Blog • March 2026
By Cemhan Biricik — Founder of ZSky AI
There are mornings when I wake up, check the monitoring dashboard, see that everything is running smoothly, and feel a quiet satisfaction that makes every late night worth it. There are also mornings when I wake up to a GPU failure, a user complaint, and the realization that I have to fix everything before anyone else wakes up. Both mornings are part of the same job.
Nothing sustains motivation like evidence that your work matters to real people. When a user writes to tell me that ZSky AI helped them create the cover art for their first album, or that they used it to visualize a children's book they have been writing for years, or that the free tier let them explore AI art when they could not afford paid alternatives — those messages are rocket fuel.
I keep a folder of these messages. On the worst days, I read them. They remind me why seven GPUs are humming in the next room and why I chose this path over a comfortable job.
Building an AI platform as a solo founder is the most intellectually demanding thing I have ever done. In a single day, I might optimize VRAM allocation, debug a frontend rendering issue, analyze latency metrics, respond to user feedback, and plan infrastructure upgrades. The variety is exhausting and exhilarating in equal measure.

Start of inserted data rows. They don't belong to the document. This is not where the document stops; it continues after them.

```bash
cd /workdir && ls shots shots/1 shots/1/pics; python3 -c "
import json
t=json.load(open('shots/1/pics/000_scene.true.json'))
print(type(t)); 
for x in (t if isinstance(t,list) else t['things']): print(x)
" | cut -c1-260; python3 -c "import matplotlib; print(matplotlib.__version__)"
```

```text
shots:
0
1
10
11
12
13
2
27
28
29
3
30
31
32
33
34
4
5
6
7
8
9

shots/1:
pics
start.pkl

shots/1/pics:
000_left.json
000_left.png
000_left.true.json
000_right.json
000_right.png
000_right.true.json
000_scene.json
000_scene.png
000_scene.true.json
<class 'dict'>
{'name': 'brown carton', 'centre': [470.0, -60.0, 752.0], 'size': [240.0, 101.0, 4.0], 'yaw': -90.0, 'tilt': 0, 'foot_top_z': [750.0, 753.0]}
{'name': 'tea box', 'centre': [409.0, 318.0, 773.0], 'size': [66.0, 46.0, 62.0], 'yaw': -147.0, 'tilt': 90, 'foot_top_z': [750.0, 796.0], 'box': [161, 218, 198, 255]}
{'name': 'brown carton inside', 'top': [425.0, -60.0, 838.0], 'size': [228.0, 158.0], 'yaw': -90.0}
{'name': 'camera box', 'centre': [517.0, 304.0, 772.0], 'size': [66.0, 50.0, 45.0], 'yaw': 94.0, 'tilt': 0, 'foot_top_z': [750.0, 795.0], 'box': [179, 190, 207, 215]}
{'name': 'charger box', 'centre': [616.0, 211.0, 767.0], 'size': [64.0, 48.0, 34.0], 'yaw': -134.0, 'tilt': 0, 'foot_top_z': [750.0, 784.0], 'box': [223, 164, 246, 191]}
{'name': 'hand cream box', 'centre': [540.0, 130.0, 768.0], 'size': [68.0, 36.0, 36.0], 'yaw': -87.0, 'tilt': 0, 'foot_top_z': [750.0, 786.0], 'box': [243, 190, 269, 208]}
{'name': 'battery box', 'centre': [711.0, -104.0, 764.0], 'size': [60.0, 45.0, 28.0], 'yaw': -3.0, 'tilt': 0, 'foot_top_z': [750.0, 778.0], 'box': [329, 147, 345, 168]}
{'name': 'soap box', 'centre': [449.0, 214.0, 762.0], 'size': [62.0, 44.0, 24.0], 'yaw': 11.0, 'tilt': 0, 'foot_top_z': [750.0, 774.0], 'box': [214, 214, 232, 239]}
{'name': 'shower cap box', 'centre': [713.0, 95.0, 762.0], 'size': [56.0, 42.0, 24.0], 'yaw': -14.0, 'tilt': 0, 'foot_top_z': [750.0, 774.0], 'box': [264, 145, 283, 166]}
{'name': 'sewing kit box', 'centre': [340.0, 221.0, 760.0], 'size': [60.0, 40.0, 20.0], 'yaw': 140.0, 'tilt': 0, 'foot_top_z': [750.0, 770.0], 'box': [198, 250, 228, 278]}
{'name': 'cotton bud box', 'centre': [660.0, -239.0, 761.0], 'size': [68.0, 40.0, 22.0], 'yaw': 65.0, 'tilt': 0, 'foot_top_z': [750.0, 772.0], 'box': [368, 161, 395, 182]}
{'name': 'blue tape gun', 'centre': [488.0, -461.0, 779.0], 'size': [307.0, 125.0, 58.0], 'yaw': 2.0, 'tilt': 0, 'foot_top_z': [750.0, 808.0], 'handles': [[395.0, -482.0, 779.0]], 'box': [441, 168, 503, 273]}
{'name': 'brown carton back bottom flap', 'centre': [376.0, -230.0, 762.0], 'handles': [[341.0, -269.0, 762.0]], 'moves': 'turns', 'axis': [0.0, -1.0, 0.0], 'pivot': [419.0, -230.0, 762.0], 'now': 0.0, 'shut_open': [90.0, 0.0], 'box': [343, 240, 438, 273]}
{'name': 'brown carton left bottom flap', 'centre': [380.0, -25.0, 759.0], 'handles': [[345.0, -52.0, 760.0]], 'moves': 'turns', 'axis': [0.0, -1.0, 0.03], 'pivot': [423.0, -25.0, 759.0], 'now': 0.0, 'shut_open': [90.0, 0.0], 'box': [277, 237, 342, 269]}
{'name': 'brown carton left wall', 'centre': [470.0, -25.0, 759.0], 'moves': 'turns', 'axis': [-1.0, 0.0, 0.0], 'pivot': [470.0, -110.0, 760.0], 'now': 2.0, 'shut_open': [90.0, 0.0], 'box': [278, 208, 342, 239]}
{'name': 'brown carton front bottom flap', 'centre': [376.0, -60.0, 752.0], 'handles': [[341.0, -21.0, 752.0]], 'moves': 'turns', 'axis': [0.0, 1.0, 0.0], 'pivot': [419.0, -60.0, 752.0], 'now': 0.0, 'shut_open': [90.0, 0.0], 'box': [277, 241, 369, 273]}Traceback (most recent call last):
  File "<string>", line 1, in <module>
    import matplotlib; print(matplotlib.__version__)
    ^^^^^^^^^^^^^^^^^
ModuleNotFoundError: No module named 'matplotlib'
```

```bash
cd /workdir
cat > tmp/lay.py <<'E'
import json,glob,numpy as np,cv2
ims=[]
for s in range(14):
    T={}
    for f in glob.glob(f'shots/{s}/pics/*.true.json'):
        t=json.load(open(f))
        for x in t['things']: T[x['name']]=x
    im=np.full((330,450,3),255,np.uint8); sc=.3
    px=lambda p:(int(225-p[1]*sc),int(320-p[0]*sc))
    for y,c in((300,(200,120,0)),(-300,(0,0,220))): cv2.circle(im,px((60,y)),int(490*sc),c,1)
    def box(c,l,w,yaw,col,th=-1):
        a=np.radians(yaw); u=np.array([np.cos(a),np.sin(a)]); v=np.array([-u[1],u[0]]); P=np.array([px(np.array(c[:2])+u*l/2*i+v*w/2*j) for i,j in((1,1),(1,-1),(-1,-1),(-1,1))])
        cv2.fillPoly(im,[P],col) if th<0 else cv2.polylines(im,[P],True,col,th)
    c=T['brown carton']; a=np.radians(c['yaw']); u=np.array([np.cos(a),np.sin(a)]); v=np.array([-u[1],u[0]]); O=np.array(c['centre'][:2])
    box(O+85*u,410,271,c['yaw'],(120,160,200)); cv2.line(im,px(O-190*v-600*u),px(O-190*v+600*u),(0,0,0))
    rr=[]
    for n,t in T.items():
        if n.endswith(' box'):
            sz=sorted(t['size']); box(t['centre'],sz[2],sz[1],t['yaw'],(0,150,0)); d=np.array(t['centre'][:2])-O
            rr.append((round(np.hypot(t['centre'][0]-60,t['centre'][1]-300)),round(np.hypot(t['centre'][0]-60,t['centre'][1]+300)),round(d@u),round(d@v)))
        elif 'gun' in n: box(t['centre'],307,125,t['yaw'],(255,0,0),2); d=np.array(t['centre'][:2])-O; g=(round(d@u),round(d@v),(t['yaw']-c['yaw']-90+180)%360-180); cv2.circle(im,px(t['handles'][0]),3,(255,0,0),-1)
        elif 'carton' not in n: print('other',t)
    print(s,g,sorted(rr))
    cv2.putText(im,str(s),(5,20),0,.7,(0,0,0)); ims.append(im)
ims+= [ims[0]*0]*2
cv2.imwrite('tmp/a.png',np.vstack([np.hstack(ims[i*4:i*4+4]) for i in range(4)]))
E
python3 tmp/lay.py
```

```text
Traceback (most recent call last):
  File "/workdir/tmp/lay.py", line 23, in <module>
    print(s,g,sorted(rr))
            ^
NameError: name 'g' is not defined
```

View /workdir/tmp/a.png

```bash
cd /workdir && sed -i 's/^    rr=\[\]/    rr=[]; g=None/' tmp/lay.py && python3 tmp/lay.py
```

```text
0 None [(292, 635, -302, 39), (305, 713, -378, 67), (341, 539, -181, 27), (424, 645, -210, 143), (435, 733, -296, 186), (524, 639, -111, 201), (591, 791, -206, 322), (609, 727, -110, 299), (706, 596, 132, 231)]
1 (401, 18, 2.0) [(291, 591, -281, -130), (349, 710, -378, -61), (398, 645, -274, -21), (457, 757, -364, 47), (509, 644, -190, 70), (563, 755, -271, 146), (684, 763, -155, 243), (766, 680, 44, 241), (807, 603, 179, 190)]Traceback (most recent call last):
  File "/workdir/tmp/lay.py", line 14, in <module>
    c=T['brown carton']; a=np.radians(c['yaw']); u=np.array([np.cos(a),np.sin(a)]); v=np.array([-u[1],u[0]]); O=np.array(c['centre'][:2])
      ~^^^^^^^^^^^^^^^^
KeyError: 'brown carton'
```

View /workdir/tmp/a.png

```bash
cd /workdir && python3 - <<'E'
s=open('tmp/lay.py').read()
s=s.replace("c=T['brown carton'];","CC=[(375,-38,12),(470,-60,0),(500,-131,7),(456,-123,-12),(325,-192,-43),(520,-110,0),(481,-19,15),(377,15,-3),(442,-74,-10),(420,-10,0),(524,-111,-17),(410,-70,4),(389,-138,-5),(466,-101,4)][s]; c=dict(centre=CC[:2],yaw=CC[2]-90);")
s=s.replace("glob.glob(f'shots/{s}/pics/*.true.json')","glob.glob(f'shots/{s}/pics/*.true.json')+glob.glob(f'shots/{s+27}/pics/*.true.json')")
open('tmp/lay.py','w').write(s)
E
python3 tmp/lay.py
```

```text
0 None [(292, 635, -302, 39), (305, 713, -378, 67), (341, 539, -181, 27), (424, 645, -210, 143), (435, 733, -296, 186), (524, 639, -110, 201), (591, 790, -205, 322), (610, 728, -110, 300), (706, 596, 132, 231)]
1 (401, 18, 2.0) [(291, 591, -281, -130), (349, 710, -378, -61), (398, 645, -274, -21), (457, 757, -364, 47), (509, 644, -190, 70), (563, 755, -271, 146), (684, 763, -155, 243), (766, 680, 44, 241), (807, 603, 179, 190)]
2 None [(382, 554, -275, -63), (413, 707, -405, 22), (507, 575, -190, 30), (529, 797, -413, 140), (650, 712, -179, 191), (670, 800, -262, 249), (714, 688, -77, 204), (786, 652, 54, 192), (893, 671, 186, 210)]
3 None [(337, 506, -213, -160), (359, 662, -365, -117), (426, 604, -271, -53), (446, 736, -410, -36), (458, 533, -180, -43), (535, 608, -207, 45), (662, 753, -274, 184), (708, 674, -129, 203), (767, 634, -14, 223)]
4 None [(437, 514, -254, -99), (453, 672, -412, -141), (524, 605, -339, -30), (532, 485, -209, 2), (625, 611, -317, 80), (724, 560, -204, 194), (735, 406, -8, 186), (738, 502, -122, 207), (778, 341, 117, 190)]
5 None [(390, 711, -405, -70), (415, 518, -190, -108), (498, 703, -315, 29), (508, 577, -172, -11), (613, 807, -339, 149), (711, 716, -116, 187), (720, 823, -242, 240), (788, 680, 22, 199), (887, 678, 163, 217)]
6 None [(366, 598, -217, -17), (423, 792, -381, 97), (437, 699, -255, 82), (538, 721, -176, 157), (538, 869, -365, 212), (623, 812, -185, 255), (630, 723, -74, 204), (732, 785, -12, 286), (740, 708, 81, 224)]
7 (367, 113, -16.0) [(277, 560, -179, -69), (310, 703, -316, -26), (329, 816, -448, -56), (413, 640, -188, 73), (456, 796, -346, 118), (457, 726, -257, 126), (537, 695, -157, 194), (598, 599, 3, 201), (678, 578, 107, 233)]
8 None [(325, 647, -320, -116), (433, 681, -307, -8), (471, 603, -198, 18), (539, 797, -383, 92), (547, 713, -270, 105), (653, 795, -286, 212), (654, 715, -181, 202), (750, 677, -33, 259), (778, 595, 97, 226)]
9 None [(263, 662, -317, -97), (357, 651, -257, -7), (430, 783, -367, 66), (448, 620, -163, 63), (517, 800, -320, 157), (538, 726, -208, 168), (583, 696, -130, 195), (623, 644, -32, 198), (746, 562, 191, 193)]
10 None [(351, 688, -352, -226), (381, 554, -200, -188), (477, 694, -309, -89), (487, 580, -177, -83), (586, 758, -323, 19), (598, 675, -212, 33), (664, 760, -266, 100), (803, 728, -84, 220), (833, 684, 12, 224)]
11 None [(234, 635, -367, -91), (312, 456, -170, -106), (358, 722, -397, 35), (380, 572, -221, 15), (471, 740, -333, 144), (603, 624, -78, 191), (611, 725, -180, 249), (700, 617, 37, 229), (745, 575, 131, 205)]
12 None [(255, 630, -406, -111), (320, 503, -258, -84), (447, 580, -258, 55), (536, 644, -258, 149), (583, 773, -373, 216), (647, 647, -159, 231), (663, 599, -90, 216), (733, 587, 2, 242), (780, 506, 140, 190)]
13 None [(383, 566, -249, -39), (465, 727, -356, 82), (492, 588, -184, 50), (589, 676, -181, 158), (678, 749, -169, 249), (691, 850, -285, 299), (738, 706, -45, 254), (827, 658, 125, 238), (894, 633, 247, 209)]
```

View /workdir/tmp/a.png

I am never bored. That is worth more than it sounds. Many people spend their careers doing one narrow thing. I get to build everything, understand everything, and improve everything. The solo founder path is hard, but it is never monotonous.
Every improvement compounds. Better reliability means fewer emergency wake-ups, which means more energy for building features. Better features mean more users, which means more feedback, which means better products. This flywheel, once it starts spinning, generates its own momentum.
A year ago, ZSky AI was a prototype on a desk. Today it serves real users creating real work. A year from now, it will be something I cannot fully imagine yet. That trajectory, visible in the data and in the user stories, is deeply motivating.
Honestly? Part of what keeps me going is pure stubbornness. People said a solo founder cannot build a competitive AI platform. People said you need VC funding. People said you need a team of ML researchers. Every user who creates something valuable on ZSky AI is evidence that those people were wrong. And I am not done collecting evidence.
If you are building something alone and wondering whether it is worth it, I cannot answer that for you. What I can tell you is that the founders who persist through the doubt are the ones who build things that matter. The doubt never fully goes away. You just get better at building alongside it.